The denial of a penalty for the period from December 7 until November 5 was *603correct. Although claimant did not receive Gardner’s admission of liability until November 6, 1986, as of December 6, 1985, Gardner had substantially complied with the notice requirement of § 8-53-102(2). See Public Service Co. v. Boatwright, 749 P.2d 456 (Colo.App.1987); Hanson v. Industrial Commission, 716 P.2d 477 (Colo.App.1986).

On December 6, 1985, Gardner’s admission was filed with the Division of Labor and a copy was mailed to claimant. Prior to filing the admission on December 6, claimant had received his temporary disability benefits in a timely fashion. The disability checks specified that they were workmen’s compensation benefits as distinguished from claimant’s regular paychecks. Moreover, Gardner did not subsequently change its position of admitting liability. Cf. Smith v. Myron Stratton Home, 676 P.2d 1196 (Colo.1984).

In short, claimant suffered absolutely no prejudice from the mere failure to receive the admission. As such, the relevant facts are indistinguishable from those in Public Service Co. v. Boatwright, supra, and as in Boatwright, we conclude the requested penalty is not appropriate.

II.

We also find that portion of the Panel’s order which imposed a penalty from October 5,1984, to December 5,1985, to be correct. Although the pertinent circumstances during this period are similar to those in Boatwright (wherein claimant received disability benefits in a timely fashion and employer did not later reverse its position), one crucial factor is absent. Here, Gardner’s admission of liability was not filed with the Division of Labor until December 6, 1985, whereas in Boatwright, the admission had been timely filed with the Division. As a result of this omission, some of the major purposes of the admission of liability were not fulfilled. See Smith v.

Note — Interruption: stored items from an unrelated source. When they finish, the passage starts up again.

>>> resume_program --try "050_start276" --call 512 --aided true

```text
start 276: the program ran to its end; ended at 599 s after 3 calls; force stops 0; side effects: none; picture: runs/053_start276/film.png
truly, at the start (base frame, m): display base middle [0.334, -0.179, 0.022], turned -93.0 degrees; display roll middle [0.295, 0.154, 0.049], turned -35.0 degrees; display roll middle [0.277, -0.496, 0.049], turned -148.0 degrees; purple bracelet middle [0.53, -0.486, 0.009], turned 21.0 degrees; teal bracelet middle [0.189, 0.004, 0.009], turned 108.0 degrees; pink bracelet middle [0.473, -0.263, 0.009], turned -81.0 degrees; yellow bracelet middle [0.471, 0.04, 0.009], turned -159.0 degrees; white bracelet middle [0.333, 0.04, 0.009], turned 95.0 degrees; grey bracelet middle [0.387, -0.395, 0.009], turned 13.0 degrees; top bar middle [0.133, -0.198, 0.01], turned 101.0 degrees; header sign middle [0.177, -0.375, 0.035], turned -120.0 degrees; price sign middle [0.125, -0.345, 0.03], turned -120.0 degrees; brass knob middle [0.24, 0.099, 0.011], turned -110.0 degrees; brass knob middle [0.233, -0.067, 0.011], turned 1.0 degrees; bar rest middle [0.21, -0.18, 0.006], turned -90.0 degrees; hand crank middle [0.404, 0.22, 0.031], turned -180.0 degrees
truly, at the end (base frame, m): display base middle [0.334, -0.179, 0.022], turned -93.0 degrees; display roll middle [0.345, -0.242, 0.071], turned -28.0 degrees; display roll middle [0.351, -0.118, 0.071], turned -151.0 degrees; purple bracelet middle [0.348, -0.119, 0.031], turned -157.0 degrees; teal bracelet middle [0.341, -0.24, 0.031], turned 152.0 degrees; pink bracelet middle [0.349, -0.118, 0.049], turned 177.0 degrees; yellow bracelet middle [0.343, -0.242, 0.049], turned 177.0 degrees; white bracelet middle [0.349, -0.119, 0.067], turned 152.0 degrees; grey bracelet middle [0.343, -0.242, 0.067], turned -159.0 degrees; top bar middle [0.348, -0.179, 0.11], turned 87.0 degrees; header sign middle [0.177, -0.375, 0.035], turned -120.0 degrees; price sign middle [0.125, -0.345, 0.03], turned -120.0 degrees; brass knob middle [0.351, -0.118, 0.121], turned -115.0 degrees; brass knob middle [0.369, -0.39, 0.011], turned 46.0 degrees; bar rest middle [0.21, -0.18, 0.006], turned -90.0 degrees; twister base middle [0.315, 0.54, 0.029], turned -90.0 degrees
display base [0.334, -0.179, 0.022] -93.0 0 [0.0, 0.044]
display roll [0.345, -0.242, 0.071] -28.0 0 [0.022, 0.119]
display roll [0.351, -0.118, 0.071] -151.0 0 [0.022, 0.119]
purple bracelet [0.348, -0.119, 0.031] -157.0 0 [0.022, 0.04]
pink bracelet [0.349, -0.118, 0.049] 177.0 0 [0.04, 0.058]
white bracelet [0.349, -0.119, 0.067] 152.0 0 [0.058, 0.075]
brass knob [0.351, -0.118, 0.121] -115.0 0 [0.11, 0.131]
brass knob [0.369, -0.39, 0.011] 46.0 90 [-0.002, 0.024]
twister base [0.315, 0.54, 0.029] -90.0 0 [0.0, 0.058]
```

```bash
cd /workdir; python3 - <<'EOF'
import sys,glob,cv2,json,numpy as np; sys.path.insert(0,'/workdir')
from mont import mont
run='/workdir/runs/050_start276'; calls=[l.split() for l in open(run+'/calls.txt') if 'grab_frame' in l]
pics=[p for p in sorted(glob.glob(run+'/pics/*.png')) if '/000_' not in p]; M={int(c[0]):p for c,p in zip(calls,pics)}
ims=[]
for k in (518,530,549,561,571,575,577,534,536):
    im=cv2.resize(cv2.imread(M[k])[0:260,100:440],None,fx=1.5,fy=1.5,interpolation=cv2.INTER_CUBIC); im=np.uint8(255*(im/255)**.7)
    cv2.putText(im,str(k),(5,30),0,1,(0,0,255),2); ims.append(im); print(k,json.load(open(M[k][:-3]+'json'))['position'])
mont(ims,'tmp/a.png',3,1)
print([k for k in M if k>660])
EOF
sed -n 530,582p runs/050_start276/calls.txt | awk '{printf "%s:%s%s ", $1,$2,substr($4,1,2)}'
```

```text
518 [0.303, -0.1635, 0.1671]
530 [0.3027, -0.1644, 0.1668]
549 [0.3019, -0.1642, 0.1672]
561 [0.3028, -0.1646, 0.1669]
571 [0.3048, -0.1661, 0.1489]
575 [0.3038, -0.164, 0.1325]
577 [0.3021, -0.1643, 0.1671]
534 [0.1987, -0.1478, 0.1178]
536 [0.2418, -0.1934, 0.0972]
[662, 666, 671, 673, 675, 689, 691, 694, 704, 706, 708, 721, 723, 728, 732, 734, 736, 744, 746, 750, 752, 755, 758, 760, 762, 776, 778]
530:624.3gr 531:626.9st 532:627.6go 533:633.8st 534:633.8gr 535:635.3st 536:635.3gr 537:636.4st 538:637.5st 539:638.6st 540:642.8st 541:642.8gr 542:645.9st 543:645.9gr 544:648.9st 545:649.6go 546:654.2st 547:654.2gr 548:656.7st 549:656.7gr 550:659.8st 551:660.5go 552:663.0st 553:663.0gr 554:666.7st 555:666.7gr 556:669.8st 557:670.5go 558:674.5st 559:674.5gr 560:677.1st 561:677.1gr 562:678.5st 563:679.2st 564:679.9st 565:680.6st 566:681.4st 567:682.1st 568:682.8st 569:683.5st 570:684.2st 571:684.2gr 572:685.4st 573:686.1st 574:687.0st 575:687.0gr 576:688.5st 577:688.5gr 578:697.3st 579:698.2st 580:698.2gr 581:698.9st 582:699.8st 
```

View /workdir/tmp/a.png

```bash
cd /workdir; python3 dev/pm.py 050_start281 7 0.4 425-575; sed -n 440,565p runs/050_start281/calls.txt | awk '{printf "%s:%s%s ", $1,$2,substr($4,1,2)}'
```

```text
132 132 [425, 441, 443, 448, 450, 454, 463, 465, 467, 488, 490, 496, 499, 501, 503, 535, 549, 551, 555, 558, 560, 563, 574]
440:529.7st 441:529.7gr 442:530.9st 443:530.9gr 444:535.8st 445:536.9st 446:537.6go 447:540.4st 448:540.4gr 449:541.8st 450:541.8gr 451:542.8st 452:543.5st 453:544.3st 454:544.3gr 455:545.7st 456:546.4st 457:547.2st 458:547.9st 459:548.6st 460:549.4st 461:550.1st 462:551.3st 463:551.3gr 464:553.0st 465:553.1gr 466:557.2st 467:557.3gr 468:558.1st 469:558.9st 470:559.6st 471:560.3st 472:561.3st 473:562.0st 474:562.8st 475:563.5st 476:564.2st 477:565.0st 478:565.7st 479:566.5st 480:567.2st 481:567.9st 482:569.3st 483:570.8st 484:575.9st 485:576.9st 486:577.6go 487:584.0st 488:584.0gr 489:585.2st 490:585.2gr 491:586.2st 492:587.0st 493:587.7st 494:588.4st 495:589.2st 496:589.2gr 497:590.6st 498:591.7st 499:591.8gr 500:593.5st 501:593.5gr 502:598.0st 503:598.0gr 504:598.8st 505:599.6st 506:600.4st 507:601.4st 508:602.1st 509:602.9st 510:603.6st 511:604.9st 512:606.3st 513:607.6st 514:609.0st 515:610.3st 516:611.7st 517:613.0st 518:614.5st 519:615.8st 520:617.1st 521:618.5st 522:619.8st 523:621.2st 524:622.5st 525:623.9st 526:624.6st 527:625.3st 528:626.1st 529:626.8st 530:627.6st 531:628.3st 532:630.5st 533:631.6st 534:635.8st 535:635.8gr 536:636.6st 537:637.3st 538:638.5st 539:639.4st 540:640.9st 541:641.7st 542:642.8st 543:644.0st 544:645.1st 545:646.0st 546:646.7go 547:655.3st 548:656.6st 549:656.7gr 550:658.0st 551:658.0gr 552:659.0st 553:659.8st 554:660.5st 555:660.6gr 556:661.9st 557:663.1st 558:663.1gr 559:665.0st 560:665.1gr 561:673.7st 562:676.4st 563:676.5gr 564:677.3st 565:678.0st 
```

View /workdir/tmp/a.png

Myron Stratton Home, supra (notice to Division of Labor allows the state to exercise guardianship over claims, provides the state with liability information, and aids the Director in performing his mandated duties).

In Boatright, we concluded that claimant suffered no prejudice. However, because Gardner’s admission of liability was not filed until December 6,1985, we are unable to reach the same conclusion here.

We reject Gardner’s contention that, pursuant to § 8-53-102(2), a penalty is inappropriate because claimant has not been successful in his ciaim for benefits. Gardner argues that since it has admitted liability and no proceedings were necessary to obtain benefits (excluding the penalty), this case does not fall under the definition of a successful claim set forth in Smith v. Myron Stratton Home, supra (claim is successful when employer’s liability is established).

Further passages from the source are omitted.